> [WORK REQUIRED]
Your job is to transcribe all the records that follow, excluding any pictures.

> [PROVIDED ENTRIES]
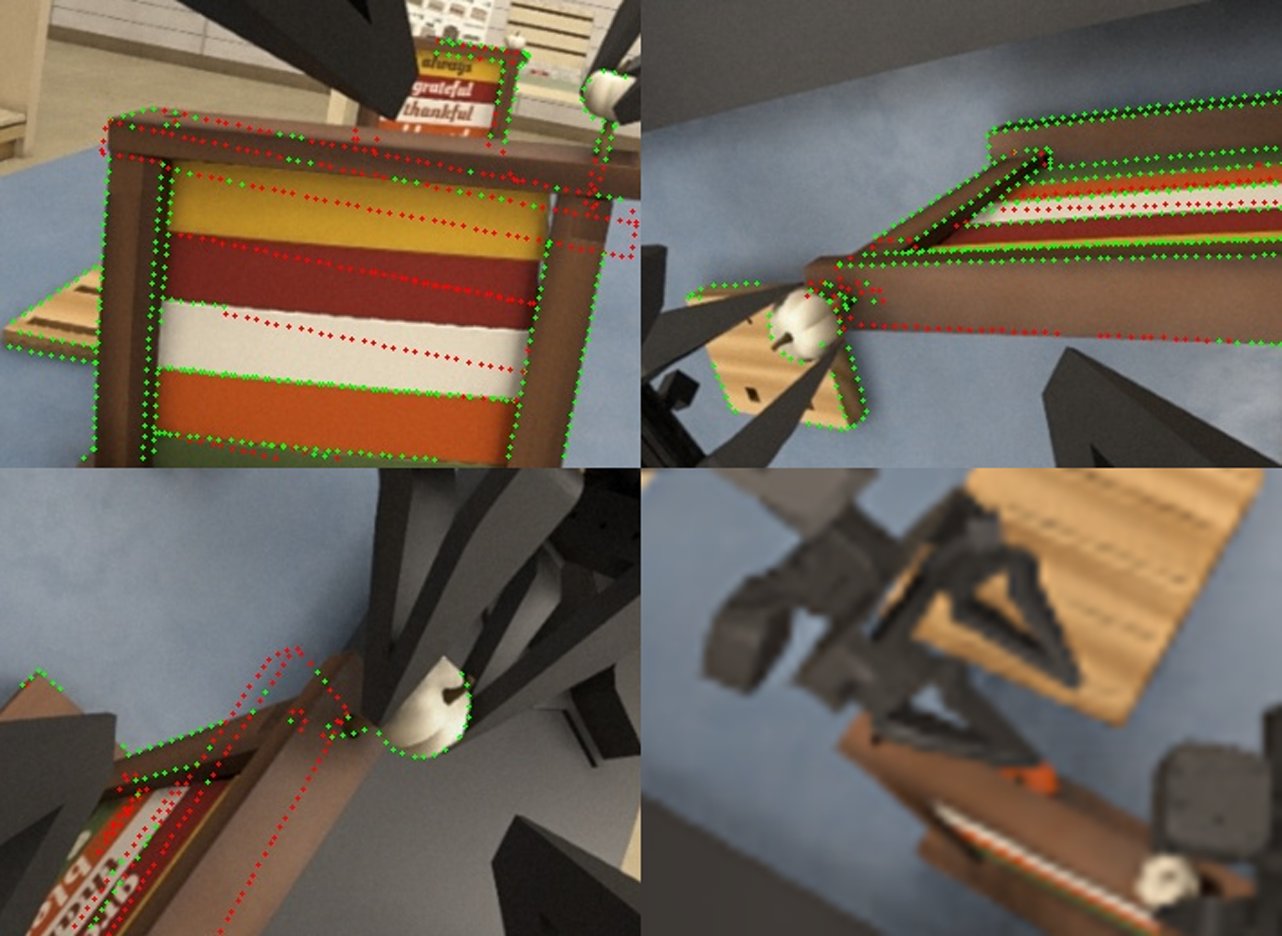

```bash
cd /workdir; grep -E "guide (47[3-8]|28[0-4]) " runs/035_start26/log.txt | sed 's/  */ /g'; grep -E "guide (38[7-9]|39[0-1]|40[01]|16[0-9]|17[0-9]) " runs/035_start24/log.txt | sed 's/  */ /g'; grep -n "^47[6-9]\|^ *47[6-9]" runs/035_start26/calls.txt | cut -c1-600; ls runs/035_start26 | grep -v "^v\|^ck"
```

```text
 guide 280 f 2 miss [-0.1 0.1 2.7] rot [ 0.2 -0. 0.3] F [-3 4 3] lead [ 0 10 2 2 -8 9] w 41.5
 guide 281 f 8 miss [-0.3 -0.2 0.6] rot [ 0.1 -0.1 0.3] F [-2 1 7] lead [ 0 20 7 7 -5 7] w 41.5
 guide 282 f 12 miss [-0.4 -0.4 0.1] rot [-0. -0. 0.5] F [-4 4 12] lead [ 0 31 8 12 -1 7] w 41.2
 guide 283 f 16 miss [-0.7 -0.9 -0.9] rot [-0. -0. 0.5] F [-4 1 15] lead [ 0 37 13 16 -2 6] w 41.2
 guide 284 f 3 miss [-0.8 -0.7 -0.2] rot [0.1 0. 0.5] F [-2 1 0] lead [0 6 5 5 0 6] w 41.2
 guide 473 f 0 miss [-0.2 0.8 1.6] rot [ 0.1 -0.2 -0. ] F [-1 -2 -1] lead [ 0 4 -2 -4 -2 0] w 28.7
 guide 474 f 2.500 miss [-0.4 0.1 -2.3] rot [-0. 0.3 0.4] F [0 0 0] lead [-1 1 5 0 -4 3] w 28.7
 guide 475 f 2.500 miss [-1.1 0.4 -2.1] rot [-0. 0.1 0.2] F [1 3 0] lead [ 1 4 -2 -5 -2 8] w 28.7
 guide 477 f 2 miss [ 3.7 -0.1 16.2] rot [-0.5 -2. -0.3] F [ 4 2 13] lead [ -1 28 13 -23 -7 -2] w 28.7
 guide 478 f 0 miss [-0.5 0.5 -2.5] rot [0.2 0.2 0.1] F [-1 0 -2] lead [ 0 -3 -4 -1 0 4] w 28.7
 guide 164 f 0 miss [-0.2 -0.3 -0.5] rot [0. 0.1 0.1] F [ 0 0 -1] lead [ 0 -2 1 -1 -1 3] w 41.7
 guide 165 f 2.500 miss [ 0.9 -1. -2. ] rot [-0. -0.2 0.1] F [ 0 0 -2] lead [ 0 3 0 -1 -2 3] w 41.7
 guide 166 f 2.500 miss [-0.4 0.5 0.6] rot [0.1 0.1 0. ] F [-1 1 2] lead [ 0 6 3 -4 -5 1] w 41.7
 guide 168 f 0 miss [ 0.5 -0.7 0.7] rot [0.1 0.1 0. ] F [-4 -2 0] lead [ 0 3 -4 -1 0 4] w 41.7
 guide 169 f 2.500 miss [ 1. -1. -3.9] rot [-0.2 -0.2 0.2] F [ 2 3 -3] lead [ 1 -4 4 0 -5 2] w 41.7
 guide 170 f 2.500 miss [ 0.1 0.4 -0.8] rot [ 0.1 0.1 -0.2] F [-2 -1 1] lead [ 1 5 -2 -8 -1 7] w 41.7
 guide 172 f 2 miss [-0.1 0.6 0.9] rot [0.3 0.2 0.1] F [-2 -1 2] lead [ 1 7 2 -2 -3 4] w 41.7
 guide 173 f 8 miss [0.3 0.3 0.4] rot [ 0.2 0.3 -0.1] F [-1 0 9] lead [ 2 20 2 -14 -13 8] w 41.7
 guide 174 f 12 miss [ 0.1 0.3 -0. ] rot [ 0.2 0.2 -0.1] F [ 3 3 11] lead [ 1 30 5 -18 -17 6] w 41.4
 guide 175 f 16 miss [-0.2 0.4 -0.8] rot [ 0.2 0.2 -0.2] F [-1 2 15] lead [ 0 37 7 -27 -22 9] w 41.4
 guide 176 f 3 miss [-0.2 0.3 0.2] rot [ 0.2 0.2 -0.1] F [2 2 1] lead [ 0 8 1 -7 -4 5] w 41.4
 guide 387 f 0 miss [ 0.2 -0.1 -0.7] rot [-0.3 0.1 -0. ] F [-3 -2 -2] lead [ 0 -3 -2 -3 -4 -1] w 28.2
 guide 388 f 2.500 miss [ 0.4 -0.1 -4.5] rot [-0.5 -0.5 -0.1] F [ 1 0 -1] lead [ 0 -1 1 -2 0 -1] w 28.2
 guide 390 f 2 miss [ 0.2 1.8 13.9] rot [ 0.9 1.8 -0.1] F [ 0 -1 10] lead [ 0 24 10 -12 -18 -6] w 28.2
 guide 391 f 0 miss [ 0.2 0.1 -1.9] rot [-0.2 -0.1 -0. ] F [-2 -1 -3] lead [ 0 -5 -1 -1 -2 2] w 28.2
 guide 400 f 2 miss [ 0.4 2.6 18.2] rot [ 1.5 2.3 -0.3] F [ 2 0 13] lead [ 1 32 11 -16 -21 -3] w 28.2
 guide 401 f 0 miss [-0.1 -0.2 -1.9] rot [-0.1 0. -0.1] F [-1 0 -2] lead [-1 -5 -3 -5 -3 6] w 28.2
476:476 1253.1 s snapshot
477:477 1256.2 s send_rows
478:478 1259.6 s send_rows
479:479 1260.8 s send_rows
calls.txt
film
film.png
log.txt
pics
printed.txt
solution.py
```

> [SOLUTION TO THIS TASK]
```bash
cd /workdir; grep -E "guide (47[3-8]|28[0-4]) " runs/035_start26/log.txt | sed 's/  */ /g'; grep -E "guide (38[7-9]|39[0-1]|40[01]|16[0-9]|17[0-9]) " runs/035_start24/log.txt | sed 's/  */ /g'; grep -n "^47[6-9]\|^ *47[6-9]" runs/035_start26/calls.txt | cut -c1-600; ls runs/035_start26 | grep -v "^v\|^ck"
```

```text
 guide 280 f 2 miss [-0.1 0.1 2.7] rot [ 0.2 -0. 0.3] F [-3 4 3] lead [ 0 10 2 2 -8 9] w 41.5
 guide 281 f 8 miss [-0.3 -0.2 0.6] rot [ 0.1 -0.1 0.3] F [-2 1 7] lead [ 0 20 7 7 -5 7] w 41.5
 guide 282 f 12 miss [-0.4 -0.4 0.1] rot [-0. -0. 0.5] F [-4 4 12] lead [ 0 31 8 12 -1 7] w 41.2
 guide 283 f 16 miss [-0.7 -0.9 -0.9] rot [-0. -0. 0.5] F [-4 1 15] lead [ 0 37 13 16 -2 6] w 41.2
 guide 284 f 3 miss [-0.8 -0.7 -0.2] rot [0.1 0. 0.5] F [-2 1 0] lead [0 6 5 5 0 6] w 41.2
 guide 473 f 0 miss [-0.2 0.8 1.6] rot [ 0.1 -0.2 -0. ] F [-1 -2 -1] lead [ 0 4 -2 -4 -2 0] w 28.7
 guide 474 f 2.500 miss [-0.4 0.1 -2.3] rot [-0. 0.3 0.4] F [0 0 0] lead [-1 1 5 0 -4 3] w 28.7
 guide 475 f 2.500 miss [-1.1 0.4 -2.1] rot [-0. 0.1 0.2] F [1 3 0] lead [ 1 4 -2 -5 -2 8] w 28.7
 guide 477 f 2 miss [ 3.7 -0.1 16.2] rot [-0.5 -2. -0.3] F [ 4 2 13] lead [ -1 28 13 -23 -7 -2] w 28.7
 guide 478 f 0 miss [-0.5 0.5 -2.5] rot [0.2 0.2 0.1] F [-1 0 -2] lead [ 0 -3 -4 -1 0 4] w 28.7
 guide 164 f 0 miss [-0.2 -0.3 -0.5] rot [0. 0.1 0.1] F [ 0 0 -1] lead [ 0 -2 1 -1 -1 3] w 41.7
 guide 165 f 2.500 miss [ 0.9 -1. -2. ] rot [-0. -0.2 0.1] F [ 0 0 -2] lead [ 0 3 0 -1 -2 3] w 41.7
 guide 166 f 2.500 miss [-0.4 0.5 0.6] rot [0.1 0.1 0. ] F [-1 1 2] lead [ 0 6 3 -4 -5 1] w 41.7
 guide 168 f 0 miss [ 0.5 -0.7 0.7] rot [0.1 0.1 0. ] F [-4 -2 0] lead [ 0 3 -4 -1 0 4] w 41.7
 guide 169 f 2.500 miss [ 1. -1. -3.9] rot [-0.2 -0.2 0.2] F [ 2 3 -3] lead [ 1 -4 4 0 -5 2] w 41.7
 guide 170 f 2.500 miss [ 0.1 0.4 -0.8] rot [ 0.1 0.1 -0.2] F [-2 -1 1] lead [ 1 5 -2 -8 -1 7] w 41.7
 guide 172 f 2 miss [-0.1 0.6 0.9] rot [0.3 0.2 0.1] F [-2 -1 2] lead [ 1 7 2 -2 -3 4] w 41.7
 guide 173 f 8 miss [0.3 0.3 0.4] rot [ 0.2 0.3 -0.1] F [-1 0 9] lead [ 2 20 2 -14 -13 8] w 41.7
 guide 174 f 12 miss [ 0.1 0.3 -0. ] rot [ 0.2 0.2 -0.1] F [ 3 3 11] lead [ 1 30 5 -18 -17 6] w 41.4
 guide 175 f 16 miss [-0.2 0.4 -0.8] rot [ 0.2 0.2 -0.2] F [-1 2 15] lead [ 0 37 7 -27 -22 9] w 41.4
 guide 176 f 3 miss [-0.2 0.3 0.2] rot [ 0.2 0.2 -0.1] F [2 2 1] lead [ 0 8 1 -7 -4 5] w 41.4
 guide 387 f 0 miss [ 0.2 -0.1 -0.7] rot [-0.3 0.1 -0. ] F [-3 -2 -2] lead [ 0 -3 -2 -3 -4 -1] w 28.2
 guide 388 f 2.500 miss [ 0.4 -0.1 -4.5] rot [-0.5 -0.5 -0.1] F [ 1 0 -1] lead [ 0 -1 1 -2 0 -1] w 28.2
 guide 390 f 2 miss [ 0.2 1.8 13.9] rot [ 0.9 1.8 -0.1] F [ 0 -1 10] lead [ 0 24 10 -12 -18 -6] w 28.2
 guide 391 f 0 miss [ 0.2 0.1 -1.9] rot [-0.2 -0.1 -0. ] F [-2 -1 -3] lead [ 0 -5 -1 -1 -2 2] w 28.2
 guide 400 f 2 miss [ 0.4 2.6 18.2] rot [ 1.5 2.3 -0.3] F [ 2 0 13] lead [ 1 32 11 -16 -21 -3] w 28.2
 guide 401 f 0 miss [-0.1 -0.2 -1.9] rot [-0.1 0. -0.1] F [-1 0 -2] lead [-1 -5 -3 -5 -3 6] w 28.2
476:476 1253.1 s snapshot
477:477 1256.2 s send_rows
478:478 1259.6 s send_rows
479:479 1260.8 s send_rows
calls.txt
film
film.png
log.txt
pics
printed.txt
solution.py
```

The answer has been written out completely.